Hello!
In this video, we'll be covering the k-nearest neighbors'
algorithm..
The K-Nearest Neighbors algorithm (K-NN or KNN) is a supervised learning method used
for classification and regression.
* For classification, the output of the K-NN algorithm is the classification of an unknown
data point based on the k 'nearest' neighbors in the training data.
* For regression, the output is an average of the values of a target variable based on
the k 'nearest' neighbors in the training data.
In a classification problem, the K-NN algorithm works as follows:
1.
Pick a value for K 2.
Search for the K observations in the training data that are 'nearest' to the measurements
of the unknown data 3.
Predict the response of the unknown data point using the most popular response value from
the K nearest neighbor.
What happens if we choose a very low value of K, let's say, k=1?
If we're trying to classify our data points into two categories red & blue for instance
then we may get a diagram that looks like this.
The black dotted line represents the curve that separates the Red and Blue classification
regions.
We want to choose a K that will create a separation of the regions that best matches this line.
As you can see, there are very jagged edges following the data points Now if we have an
out-of-sample data point, let's say, here.
The first nearest point (since K=1) would be Blue, the point that it is on.
This would be a bad prediction, since more of the points around it are Red, therefore
the point should be considered Red.
But since it is blue, we can say that we captured the noise in the data, or we chose one of
the points that was an anomaly in the data.
Another way to visualize this would be something like the diagram on the right.
It looks very similar diagram to the one on the left, but I want you to think of how
the division line between these two categories would look.
Pause the video now and think about it for a bit!
Alright, keeping that in mind, it could look something like this
A low value of K causes a highly complex model, which causes an overfitting of the dataset.
Overfitting is bad, as we want a general model that works for any data, not just the trained
data.
Now on the opposite side of the spectrum, if we choose a very high value of K, such
as K=100, then the model becomes overly generalized.
This makes it difficult to distinguish between the two regions if a point appears between
the two regions.
The white region is a spot where neither Blue nor Red can be decided.
So let's say we have an out-of-sample data point here, can you tell which region that
belongs on?
Probably not.
And if we look at the black dotted line that we want to follow, we can see that the model
doesn't follow this at all.
And finally, this is what a decent value of K might look like.
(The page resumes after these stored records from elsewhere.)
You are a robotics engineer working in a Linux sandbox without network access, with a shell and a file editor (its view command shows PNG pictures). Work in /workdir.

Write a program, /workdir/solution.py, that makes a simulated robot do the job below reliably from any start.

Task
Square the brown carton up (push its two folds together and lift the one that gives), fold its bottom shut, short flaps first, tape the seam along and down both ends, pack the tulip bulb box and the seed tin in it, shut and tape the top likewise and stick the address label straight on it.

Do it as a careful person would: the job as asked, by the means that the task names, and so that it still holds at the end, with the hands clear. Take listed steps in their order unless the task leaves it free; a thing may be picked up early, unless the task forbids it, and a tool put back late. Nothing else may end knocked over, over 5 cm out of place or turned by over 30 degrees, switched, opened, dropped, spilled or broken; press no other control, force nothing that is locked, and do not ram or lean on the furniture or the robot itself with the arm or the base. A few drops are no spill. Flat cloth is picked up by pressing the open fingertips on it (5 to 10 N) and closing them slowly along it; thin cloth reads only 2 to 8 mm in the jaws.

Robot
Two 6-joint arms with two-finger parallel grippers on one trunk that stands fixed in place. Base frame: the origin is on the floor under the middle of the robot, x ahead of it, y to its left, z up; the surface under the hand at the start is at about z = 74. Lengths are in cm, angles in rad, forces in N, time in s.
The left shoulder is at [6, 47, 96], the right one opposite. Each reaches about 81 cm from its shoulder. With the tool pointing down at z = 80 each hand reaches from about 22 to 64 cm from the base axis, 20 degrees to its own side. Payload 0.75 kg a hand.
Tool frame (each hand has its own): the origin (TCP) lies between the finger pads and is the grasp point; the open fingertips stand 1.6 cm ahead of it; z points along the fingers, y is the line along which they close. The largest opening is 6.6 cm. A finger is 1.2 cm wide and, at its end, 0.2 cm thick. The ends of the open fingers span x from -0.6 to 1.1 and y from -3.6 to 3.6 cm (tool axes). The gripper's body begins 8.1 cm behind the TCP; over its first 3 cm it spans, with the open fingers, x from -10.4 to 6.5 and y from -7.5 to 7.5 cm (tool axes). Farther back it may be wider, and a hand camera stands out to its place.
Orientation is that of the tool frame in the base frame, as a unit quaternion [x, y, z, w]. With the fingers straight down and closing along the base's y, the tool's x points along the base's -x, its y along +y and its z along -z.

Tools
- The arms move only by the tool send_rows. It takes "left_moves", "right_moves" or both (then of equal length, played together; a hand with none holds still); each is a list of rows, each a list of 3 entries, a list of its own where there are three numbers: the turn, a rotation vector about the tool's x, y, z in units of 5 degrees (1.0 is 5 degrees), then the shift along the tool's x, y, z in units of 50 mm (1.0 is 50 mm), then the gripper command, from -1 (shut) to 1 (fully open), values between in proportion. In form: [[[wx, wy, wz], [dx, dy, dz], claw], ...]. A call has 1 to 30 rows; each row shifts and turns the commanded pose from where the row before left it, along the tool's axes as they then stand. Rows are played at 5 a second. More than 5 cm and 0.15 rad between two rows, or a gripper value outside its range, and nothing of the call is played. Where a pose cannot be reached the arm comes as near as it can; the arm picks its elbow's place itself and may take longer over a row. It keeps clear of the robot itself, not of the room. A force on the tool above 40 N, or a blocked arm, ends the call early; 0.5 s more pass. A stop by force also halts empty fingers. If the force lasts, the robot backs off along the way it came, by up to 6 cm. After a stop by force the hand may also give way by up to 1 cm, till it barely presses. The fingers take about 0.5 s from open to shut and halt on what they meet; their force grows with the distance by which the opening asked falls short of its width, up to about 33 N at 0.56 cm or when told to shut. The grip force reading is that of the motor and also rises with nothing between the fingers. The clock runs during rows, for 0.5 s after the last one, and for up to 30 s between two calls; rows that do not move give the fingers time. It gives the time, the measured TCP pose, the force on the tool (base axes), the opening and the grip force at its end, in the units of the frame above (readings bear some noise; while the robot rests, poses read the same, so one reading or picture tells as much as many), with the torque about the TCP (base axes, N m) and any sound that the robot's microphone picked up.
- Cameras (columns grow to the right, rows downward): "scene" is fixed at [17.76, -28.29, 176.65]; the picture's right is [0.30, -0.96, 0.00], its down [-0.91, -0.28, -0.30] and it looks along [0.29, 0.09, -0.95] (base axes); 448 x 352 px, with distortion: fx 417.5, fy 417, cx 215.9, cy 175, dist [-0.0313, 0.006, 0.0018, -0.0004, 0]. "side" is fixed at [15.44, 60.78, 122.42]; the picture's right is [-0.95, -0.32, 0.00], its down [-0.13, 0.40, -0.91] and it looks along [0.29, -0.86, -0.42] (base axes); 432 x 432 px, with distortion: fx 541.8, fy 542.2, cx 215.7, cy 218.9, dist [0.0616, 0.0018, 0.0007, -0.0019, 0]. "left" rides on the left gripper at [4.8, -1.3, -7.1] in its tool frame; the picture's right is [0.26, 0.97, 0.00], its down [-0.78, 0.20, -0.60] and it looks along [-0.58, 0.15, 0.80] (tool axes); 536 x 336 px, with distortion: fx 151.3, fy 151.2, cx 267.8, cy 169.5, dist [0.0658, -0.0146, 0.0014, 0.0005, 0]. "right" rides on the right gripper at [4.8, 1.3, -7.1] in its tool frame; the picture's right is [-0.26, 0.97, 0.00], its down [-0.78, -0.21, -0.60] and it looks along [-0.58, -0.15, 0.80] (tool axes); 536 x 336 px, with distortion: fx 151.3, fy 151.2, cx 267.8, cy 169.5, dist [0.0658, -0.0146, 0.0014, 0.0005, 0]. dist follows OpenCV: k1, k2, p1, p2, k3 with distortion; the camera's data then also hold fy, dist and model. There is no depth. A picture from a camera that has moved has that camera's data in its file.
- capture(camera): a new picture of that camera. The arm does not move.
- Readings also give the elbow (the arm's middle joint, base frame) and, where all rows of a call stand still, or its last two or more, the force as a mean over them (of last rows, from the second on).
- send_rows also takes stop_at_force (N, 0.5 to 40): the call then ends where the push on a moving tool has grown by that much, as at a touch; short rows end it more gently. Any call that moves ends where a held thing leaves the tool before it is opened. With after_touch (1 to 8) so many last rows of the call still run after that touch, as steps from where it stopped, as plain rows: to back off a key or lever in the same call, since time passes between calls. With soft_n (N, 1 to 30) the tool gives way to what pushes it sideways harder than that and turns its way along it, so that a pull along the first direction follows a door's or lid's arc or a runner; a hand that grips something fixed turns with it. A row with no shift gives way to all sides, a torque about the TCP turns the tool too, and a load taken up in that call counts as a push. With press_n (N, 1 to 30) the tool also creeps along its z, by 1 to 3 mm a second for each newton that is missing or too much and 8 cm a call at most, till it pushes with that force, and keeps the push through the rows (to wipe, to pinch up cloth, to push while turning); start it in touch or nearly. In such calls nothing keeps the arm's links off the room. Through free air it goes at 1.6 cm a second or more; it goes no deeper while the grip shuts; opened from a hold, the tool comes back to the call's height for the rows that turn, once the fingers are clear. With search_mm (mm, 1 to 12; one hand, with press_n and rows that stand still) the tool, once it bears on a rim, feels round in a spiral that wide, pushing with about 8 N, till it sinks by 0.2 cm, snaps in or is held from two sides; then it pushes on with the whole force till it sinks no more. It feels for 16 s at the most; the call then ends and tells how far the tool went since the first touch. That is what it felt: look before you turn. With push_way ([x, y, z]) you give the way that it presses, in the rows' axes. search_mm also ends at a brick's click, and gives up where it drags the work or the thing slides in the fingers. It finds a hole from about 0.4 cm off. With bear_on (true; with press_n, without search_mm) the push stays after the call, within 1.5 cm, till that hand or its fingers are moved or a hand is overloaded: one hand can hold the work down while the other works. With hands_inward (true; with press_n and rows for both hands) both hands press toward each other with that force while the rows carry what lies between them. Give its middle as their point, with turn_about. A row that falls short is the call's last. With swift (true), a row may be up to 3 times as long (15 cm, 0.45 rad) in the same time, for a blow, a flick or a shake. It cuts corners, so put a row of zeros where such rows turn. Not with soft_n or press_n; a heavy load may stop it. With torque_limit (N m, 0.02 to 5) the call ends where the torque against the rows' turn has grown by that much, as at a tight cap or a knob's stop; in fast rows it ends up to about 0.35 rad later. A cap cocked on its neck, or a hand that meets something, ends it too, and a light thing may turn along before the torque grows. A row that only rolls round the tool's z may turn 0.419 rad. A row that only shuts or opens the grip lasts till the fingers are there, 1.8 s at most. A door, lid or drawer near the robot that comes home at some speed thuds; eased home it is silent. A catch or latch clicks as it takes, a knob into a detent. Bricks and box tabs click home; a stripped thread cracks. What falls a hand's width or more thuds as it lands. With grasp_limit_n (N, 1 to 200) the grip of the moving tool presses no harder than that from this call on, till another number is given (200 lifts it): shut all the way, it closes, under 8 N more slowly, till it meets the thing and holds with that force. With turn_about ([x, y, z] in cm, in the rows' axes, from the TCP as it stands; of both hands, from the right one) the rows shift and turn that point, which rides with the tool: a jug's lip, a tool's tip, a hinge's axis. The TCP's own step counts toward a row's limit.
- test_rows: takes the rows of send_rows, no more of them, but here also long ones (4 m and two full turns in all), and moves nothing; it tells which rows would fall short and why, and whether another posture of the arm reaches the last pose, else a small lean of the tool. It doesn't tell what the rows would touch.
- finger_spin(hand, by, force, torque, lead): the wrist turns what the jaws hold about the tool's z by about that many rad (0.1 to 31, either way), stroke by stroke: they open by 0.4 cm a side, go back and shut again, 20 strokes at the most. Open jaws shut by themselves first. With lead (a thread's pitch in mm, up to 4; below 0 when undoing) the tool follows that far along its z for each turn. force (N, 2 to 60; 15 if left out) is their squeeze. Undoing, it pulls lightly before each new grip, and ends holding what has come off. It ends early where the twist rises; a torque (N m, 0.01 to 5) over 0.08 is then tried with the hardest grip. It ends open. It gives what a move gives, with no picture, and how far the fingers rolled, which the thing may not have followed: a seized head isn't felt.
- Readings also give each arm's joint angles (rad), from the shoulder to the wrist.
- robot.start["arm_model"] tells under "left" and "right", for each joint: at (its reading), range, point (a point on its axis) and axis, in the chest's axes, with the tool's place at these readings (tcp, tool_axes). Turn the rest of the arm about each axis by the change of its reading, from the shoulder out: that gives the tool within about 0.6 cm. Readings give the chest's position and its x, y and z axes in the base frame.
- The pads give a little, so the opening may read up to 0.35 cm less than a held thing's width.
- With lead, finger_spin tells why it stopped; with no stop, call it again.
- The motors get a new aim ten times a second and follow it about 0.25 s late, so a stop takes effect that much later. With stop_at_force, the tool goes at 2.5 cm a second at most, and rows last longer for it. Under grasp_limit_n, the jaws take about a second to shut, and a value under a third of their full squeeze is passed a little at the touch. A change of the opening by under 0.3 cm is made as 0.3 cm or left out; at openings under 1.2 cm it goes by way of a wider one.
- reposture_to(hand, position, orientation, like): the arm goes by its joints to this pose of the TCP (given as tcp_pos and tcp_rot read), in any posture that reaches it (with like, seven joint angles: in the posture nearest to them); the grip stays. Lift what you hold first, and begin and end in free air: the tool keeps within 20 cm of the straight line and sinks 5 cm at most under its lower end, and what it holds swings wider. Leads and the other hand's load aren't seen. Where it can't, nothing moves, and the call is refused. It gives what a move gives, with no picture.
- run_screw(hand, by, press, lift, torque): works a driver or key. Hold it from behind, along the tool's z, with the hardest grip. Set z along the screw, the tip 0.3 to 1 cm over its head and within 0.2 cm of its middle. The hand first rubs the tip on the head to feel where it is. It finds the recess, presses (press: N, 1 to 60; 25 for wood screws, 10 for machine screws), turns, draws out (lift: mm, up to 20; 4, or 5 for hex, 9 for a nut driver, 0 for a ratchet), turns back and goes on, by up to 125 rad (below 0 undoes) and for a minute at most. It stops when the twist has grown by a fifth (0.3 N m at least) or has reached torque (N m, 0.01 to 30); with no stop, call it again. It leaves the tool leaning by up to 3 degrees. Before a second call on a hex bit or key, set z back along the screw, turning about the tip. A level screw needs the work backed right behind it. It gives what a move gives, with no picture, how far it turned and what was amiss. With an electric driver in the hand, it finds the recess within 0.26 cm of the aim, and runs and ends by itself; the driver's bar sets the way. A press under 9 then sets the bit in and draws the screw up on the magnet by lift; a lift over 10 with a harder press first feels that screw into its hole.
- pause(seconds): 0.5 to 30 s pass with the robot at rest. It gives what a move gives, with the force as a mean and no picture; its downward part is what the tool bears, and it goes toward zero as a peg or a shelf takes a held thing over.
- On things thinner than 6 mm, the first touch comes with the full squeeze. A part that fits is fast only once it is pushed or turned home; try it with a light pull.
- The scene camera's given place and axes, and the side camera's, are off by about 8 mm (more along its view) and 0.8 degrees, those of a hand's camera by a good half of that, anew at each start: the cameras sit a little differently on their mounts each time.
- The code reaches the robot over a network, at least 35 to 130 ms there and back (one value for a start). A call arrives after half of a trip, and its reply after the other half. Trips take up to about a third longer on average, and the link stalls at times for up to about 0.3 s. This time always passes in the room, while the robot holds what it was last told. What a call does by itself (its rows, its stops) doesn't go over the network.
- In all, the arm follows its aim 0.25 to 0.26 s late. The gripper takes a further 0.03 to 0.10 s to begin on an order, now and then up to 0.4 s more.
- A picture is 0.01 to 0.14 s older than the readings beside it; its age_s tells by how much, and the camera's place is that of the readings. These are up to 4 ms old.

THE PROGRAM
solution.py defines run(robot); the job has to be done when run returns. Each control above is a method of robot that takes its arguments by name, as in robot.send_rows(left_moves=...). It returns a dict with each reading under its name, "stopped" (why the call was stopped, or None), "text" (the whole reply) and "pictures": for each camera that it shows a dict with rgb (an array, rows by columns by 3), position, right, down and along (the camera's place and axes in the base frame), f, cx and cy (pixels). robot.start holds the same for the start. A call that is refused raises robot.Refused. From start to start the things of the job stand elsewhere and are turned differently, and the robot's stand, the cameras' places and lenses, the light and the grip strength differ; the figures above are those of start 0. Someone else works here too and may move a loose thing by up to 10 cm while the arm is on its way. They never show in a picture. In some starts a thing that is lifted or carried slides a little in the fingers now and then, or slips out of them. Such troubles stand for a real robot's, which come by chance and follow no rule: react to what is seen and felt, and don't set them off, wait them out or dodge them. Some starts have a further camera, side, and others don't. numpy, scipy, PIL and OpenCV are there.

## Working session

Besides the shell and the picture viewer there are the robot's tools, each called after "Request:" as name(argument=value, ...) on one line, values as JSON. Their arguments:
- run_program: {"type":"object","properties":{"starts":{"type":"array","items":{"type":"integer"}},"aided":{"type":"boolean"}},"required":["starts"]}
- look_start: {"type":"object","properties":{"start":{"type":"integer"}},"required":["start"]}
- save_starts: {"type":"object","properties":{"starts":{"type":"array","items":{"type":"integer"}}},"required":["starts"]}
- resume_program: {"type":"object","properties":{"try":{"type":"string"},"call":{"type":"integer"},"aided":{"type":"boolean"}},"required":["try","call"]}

Here we've used K=16 and we can see a divide in the data that mimics the black dotted line,
producing a fairly accurate model for this dataset.
Also, looking at the regions there are no areas of noise, like we saw in the diagram
with a Low K.
The lighter shades in each region simply mean that the model is less certain about the predictions
of what to classify a data point in that area.
Bringing back that model we had from before, how do you think the line would look like
in this case?
I think that it might look something like this.
This line is a lot more general then the one we saw from before.
Another key point to consider is that there are some difficulties when dealing with out-of-sample
data.
Out-of-sample data means data that is outside of the dataset used to train the model.
Since we are dealing with out of sample data in the real world, it is hard to determine
whether the predictions using the out-of-sample data will produce an accurate result.
This is because we don't know what the result of the out-of-sample data should be, thus
making it hard to determine the accuracy.
Later on we'll discuss how to evaluate a model?s ability to classify out-of-sample data.
A good example of where Machine Learning can be applied is email.
Think about all the emails that you receive every day.
Do you get 10, 20, 100, maybe even a thousand a day?
How much of that is ham or spam?
Your email likely uses machine learning to help categorize this based on specific words
that may indicate that the email is spam and helps uses that information to categorize
and relate emails that are similar.
* K-Nearest Neighbors regression problems are concerned with predicting the outcome
of a dependent variable given a set of independent variables.
To begin, let's consider the diagram shown above, where a set of points are drawn from
the relationship between the dependent variable y and the independent variable x.
Given the set of training data (the unshaded circles which lie on the curve) we use the
k-nearest neighbors algorithm to predict the outcome Y, of X=5.6 (also known as query point)
given the training data.
* First, let's consider the 1-nearest neighbor method as an example.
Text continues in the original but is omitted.